English singer and actress (1931–2026)

Sheila Bernette (occasionally Burnette; 30 March 1931 – 12 January 2026) was an English actress and singer who appeared in film, television and radio with a career spanning over 50 years.

==Early life==
Bernette was born Sheila Mary Poncini in Marylebone, London on 30 March 1931. She was the daughter of Charles Poncini, a restaurant waiter of Italian descent, and his wife Freda (nee Morris).. She attended the Italia Conti Stage Academy from the age of two, specialising in ballet, leaving after five years to concentrate on acting at the Aida Foster Theatre School.

==Career==
Bernette began her television career in 1955. She was popular and appeared as herself from 1968 in multiple UK television shows. Largely appearing in comedy roles, she was a regular sidekick to many stars including Dick Emery and Leslie Crowther.

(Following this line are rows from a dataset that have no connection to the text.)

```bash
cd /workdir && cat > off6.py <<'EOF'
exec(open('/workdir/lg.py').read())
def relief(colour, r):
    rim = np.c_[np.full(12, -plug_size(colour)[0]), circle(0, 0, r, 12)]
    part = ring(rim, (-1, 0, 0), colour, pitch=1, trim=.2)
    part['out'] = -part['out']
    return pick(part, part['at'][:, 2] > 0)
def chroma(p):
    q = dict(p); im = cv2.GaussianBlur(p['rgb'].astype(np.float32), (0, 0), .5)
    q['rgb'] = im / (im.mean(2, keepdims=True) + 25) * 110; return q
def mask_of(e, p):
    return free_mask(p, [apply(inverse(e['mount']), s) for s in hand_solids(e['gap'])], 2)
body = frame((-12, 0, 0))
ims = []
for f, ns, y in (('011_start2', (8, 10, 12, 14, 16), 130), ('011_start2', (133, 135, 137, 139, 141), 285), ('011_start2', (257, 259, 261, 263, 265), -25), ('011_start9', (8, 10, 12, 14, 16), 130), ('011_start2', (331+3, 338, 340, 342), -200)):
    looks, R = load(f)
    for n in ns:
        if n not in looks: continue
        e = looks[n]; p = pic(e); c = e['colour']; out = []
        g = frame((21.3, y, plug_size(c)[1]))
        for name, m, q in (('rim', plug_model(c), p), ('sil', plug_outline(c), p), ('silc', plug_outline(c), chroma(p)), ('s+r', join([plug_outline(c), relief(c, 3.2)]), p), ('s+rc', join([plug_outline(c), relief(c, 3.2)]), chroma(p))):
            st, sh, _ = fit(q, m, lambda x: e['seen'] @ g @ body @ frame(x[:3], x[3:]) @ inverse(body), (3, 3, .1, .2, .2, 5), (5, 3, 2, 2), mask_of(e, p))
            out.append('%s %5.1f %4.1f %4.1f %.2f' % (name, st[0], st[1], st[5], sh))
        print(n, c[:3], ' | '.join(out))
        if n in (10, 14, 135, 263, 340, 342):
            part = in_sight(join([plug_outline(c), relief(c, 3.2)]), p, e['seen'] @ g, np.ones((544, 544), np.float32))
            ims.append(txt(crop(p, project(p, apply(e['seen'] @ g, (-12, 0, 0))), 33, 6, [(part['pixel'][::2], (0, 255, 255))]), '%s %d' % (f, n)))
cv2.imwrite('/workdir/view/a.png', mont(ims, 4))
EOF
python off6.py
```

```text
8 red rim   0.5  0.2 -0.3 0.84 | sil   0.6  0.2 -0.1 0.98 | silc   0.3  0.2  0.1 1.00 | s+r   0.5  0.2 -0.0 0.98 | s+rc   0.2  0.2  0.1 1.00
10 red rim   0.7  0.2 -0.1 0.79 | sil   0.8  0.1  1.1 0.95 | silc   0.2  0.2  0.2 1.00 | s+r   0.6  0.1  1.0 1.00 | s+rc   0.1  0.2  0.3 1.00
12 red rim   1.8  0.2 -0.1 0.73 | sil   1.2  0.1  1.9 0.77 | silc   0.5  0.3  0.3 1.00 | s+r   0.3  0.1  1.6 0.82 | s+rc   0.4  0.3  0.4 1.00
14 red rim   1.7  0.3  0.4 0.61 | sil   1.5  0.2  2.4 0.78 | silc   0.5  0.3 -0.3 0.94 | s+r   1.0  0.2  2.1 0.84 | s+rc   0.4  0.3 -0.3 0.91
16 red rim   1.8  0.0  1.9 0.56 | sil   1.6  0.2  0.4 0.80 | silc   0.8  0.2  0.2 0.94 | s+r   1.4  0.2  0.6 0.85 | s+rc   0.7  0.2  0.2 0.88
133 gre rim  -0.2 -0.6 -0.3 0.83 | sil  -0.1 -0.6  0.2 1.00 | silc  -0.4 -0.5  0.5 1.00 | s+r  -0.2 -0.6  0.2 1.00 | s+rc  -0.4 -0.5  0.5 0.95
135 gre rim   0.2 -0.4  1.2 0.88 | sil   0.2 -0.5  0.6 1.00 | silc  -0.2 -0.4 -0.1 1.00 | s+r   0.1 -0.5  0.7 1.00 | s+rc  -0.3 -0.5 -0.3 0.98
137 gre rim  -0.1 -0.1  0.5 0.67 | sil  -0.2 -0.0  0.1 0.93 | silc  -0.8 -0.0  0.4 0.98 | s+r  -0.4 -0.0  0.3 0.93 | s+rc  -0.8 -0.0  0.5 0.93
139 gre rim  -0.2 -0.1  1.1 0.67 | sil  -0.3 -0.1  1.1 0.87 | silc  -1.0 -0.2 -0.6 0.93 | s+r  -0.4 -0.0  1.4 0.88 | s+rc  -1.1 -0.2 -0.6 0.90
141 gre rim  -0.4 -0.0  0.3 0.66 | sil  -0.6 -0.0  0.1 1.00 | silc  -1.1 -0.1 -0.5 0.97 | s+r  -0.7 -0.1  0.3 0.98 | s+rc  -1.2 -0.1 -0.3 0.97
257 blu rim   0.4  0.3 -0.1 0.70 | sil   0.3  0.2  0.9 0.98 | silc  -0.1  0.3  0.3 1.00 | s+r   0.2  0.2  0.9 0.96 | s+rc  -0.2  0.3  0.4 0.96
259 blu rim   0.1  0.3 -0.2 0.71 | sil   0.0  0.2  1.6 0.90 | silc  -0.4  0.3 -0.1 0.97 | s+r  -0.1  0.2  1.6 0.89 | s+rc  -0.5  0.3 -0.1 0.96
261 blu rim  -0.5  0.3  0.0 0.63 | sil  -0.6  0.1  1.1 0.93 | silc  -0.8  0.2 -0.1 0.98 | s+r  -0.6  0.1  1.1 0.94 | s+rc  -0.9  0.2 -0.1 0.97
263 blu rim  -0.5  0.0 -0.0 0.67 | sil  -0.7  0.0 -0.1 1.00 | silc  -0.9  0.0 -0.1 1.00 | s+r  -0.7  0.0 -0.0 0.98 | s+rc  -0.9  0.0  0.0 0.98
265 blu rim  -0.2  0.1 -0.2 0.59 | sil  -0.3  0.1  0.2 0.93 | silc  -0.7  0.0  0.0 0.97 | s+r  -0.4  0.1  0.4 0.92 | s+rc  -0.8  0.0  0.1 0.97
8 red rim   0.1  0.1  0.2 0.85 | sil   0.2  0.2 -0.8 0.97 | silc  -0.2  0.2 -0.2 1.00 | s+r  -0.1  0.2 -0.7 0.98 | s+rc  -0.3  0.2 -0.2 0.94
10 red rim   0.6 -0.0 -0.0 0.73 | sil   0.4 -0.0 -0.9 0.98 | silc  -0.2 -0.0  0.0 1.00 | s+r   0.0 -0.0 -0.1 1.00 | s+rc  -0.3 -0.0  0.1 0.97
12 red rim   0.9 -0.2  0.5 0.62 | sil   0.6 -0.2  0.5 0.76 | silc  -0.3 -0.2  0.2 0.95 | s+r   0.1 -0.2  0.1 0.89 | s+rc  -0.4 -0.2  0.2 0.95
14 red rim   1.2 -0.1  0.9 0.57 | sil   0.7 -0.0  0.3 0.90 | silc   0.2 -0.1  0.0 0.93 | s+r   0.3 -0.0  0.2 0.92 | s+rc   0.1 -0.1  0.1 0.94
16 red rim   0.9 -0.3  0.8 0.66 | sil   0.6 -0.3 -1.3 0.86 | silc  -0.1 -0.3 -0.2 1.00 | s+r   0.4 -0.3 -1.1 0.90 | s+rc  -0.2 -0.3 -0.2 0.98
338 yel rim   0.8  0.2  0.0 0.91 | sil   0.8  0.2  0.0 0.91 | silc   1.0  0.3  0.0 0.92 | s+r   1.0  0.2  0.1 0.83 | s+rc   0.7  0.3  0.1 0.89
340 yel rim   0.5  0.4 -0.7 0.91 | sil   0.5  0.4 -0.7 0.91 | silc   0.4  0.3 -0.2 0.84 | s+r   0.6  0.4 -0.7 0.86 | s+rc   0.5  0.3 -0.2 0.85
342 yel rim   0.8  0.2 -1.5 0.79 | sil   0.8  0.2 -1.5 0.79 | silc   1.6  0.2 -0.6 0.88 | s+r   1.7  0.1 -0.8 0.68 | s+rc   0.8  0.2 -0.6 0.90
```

Bernette appeared as herself in many television productions. She is remembered as one of the regular practical jokers in the UK version of Candid Camera. Very petite, Bernette usually wore her hair up to increase her height. A competent singer, she was a regular on variety shows such as the Good Old Days and The Black and White Minstrel Show and appeared on the Royal Variety Performance show of 1970. In addition to her film and television roles, Bernette was a regular performer at the Players' Theatre in Covent Garden.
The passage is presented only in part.